David Wilcox releases ‘The View from the Edge’

ON A ROLL: Nearly four decades ago, David Wilcox discovered the Asheville region while traveling by bike, and the experience changed his life. The singer-songwriter's music is immersed in the rich current-day culture of Western North Carolina. Photo by Lynne Harty

David Wilcox didn’t start his life in Western North Carolina, but once the singer-songwriter discovered the region, he knew he had found his place. Now, 37 years and 20-plus albums later, Asheville remains Wilcox’s home, and living here informs his music in myriad ways. In celebration of the release of The View from the Edge, his first album in four years, Wilcox plays The Grey Eagle on Sunday, June 3.

“In 1981, I was on a long bicycle ride the whole length of the Blue Ridge Parkway,” Wilcox recalls. “Traveling by bicycle, you have to travel very light, and I missed being able to play guitar.” He asked some strangers if they could recommend a place where he could find an instrument and take part in a jam. They gave him directions to Warren Wilson College. When he cycled into the valley near Swannanoa, he knew he had found the place where he belonged. Wilcox soon transferred to Warren Wilson, staying through graduation.

The Cleveland-born Wilcox easily acclimated to the Asheville area. His debut album, The Nightshift Watchman, was released in 1987, two years after his graduation. He landed a deal with A&M soon after. And even those early recordings display the ways in which Wilcox absorbed the character of his adopted home.

“Subtle aspects of your personality are brought out by different locations,” he says. “For me, there’s something about this land: the friendliness of these mountains. There is something about my psyche that just sort of feels at home in these hills.” That easygoing and warm character is a foundational quality of Wilcox’s primarily acoustic-based music, and it’s on brilliant display on the 13 songs of The View from the Edge.

Wilcox was a regular performer at McDibbs in Black Mountain up until its closing in 1992. That scene “made it possible for me to be a musician,” he says. He saw and heard many other musicians come through town. “It was great to be inspired by a lot of different performers.”

Wilcox got to know and become friends with McDibbs’ owner, David Peele. “I offered myself as a last-minute call [whenever] somebody couldn’t make it,” he recalls. “If they wanted somebody to fill in, I would run over and start playing my guitar.”

The singer-guitarist began to develop a following and leveraged that into a plan. “McDibbs used to be open Wednesday through Saturday,” Wilcox says. “I asked David, ‘What if you opened on Tuesday and made it supercheap?’” His idea was to use Tuesday nights as a platform to practice onstage while further refining his performance chops.

Peele liked the idea but didn’t care for the low-cost angle. He had a better idea. “So we made this big sign that said, ‘Unconditional Money-back Guarantee,’” Wilcox recalls with a laugh. And the gambit worked: In all the time that Wilcox played those Tuesday nights at McDibbs, only one customer ever asked for a refund. But when Peele held out his hand with the cash, the customer laughed and waved him off. “I just wanted to see if you’d do it,” the listener told the venue owner.

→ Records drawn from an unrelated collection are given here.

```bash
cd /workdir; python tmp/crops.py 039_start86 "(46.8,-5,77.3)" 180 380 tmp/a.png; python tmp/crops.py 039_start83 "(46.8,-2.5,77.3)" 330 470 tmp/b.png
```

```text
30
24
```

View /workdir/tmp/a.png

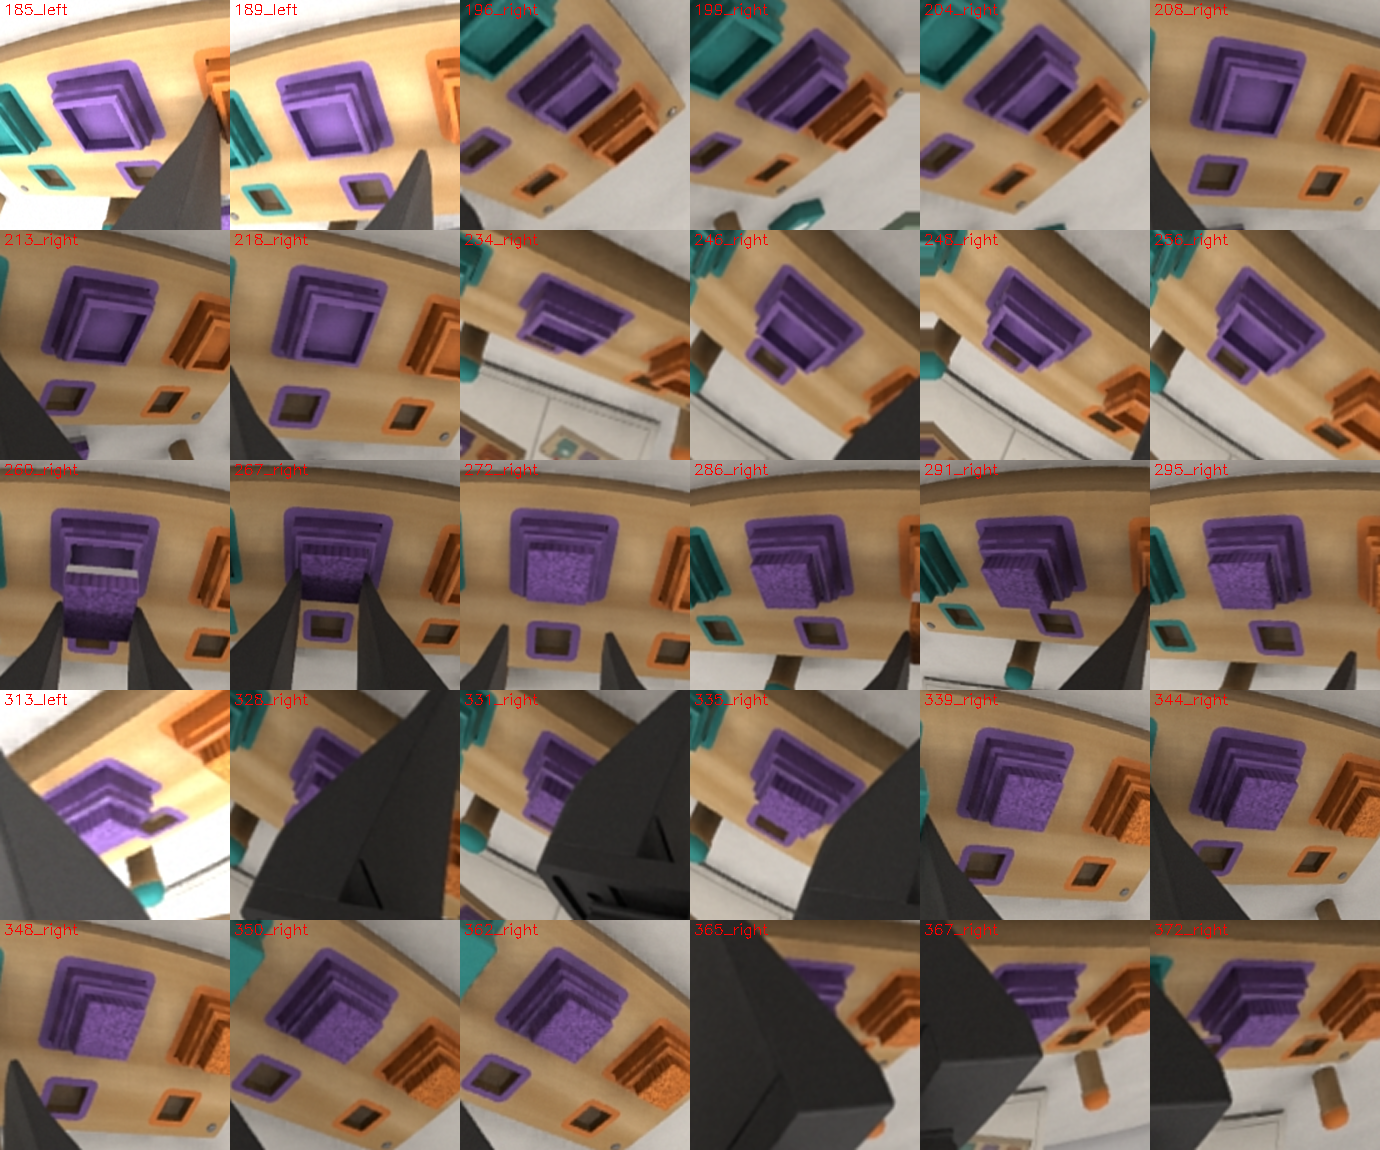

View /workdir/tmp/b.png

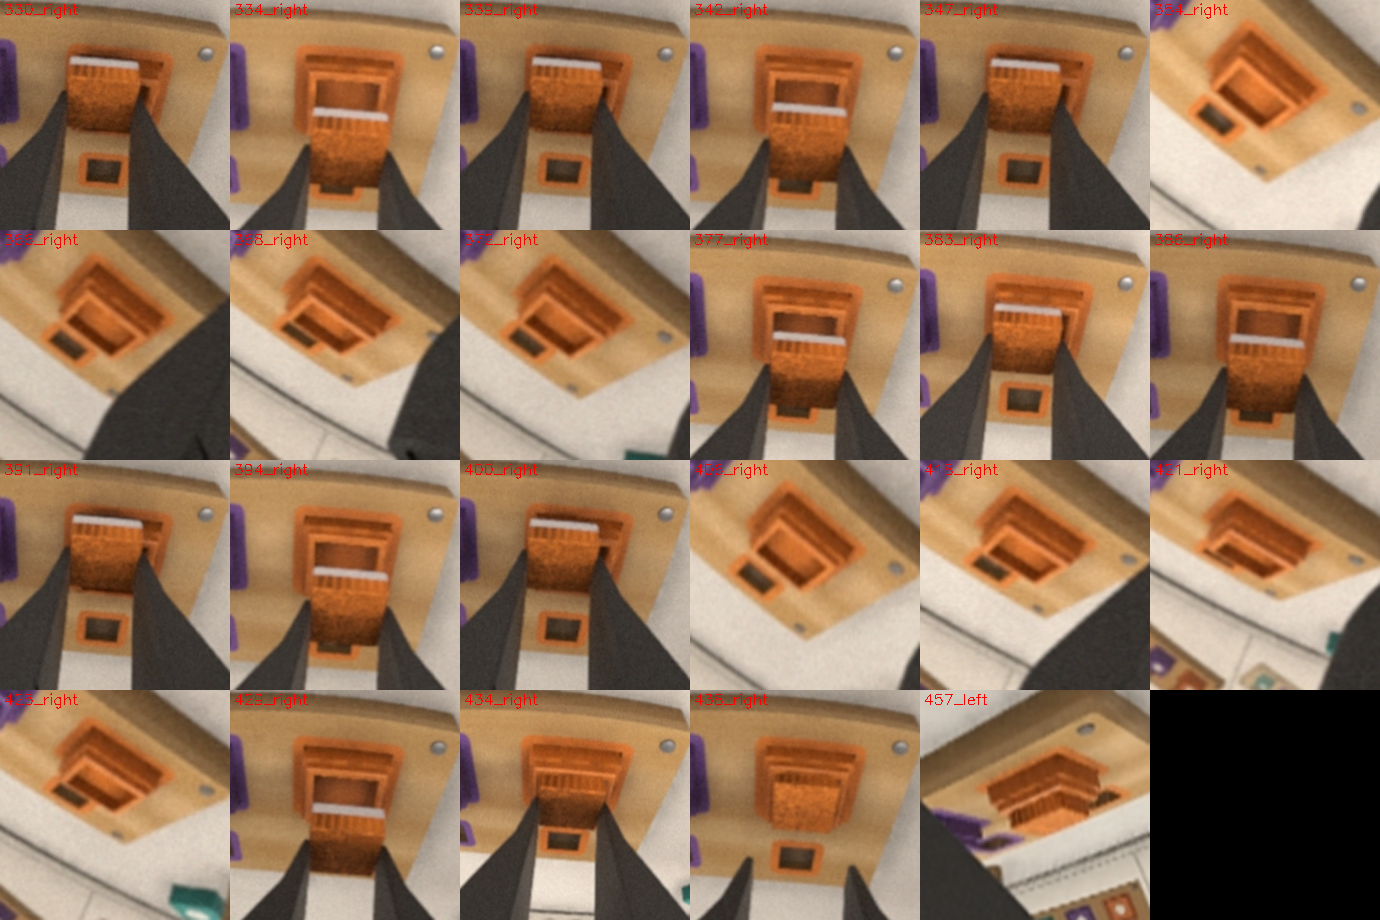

Wilcox’s music continued to flourish in the welcoming atmosphere of WNC, and his songs continue to draw some of their character from the local vibe. He compares Asheville to the so-called Music City of Nashville, Tenn. “Here, it’s totally the opposite of a town where there’s a ‘music industry,’” Wilcox says. “You’re not here for that. You’re here to play for the people.”

He says that means that the music and performance must be “more personal and accountable to the people who come.”

Wilcox says that when he’s onstage locally, he enjoys “being immersed in the energy of that particular night. I let the music be shaped by that.”

He says there’s something special about playing his original music for a local audience. “When I’m done playing and I’m packing up my guitar,” he says, “I always feel like it was worth it in terms of, ‘Do I feel better about music in general? Do I feel better about what’s possible when I am brave with other humans?’”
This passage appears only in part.